Trabzon son haftalardaki düşüşe son verebielcke bir izlenim bırakmadı. Gaziantep maçı çok önemli şu an . Muhtemel bir puan kaybı onları yavaş yavaş şampiyonlu yarışının dışına atabilir.

Avrupa'dan Futbol

EPL'de Liverpool fena benzetti Manhester'ı. Şahsen, Benitez'i oyun mantalitesini çok beğeniyordum ki bu maçta da bir güzellik bekliyordum. Bir de Rooney'in "Liverpool'dan nefret ediyorum" tarzındaki itici açıklaması da bu galibiyeti daha da anlamlı kıldı.

Arshavin'de siftahı yaptı bu hafta, ilk golünü attı. Bundan sonraki haftalarda çok daha faydalı olacaktır Gunners'a.

Bundesliga'da da Süper Lig benzeri bir tablo var. 5 takım şampiyonluk mücadelesi veriyor ve aradaki puan farkları çok az. Hertha, Voronin'in de yükselen performansı ile 3'er 3'er ilerlemeye devam ediyor.

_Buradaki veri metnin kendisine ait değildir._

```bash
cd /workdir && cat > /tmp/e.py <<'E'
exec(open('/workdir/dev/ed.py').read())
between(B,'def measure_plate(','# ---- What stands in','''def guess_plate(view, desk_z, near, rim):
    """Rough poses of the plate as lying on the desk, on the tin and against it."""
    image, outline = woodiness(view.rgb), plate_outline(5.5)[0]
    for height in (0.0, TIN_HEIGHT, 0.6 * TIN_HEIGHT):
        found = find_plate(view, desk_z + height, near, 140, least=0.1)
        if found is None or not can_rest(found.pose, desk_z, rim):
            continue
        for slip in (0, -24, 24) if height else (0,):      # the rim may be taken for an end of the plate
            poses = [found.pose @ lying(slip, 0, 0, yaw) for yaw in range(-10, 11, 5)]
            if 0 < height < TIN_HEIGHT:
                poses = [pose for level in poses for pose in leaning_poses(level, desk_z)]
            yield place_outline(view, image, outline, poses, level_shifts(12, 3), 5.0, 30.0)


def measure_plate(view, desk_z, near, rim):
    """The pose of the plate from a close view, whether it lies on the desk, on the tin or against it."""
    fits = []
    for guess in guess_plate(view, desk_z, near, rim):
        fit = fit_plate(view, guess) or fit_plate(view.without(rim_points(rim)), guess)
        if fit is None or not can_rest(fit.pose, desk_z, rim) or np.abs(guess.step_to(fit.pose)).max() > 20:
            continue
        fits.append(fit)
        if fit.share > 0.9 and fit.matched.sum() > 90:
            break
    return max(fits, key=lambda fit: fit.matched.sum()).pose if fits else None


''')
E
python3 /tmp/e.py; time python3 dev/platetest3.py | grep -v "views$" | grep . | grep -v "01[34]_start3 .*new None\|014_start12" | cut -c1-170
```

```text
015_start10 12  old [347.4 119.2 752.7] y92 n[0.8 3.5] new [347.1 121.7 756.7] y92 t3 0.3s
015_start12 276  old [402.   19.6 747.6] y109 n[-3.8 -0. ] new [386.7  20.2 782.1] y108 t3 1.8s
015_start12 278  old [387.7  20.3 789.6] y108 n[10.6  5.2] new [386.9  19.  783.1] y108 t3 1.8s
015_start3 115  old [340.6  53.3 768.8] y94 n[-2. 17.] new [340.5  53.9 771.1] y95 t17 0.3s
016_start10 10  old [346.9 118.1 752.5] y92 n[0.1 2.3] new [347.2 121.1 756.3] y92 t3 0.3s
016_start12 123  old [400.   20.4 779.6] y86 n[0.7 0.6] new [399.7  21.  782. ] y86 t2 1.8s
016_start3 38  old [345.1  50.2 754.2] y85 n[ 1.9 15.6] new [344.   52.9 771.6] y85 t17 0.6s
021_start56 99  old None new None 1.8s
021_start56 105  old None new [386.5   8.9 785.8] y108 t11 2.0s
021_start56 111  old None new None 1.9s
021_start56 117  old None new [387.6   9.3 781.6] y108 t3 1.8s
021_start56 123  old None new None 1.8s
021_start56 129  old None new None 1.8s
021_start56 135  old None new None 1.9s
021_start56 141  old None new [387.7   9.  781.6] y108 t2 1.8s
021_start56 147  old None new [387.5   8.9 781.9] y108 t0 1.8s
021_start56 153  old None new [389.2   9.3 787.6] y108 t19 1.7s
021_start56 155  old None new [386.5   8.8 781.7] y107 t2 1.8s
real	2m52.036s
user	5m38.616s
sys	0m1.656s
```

Ligue 1'de Lyon son 2 haftada 6 puan kaybedince PSG lider olma şansını yakaladı. Fakat Marsilla deplasmanda PSG'yi 3-1 yenince 2. lik koltuğuna oturdular ve Lyon'ın 1 yalnızca 1 puan gerisindeler. PSG aynı puanla 3. , Bordeaux ise 50 puan ile 4. sırada. 5. sıradaki Toulouse ve Lille'de 49 puan ile zirvenin 4 puan uzağındalar. Süper Lig benzeri bir tablo da Fransa'da mevcut anlaşılan.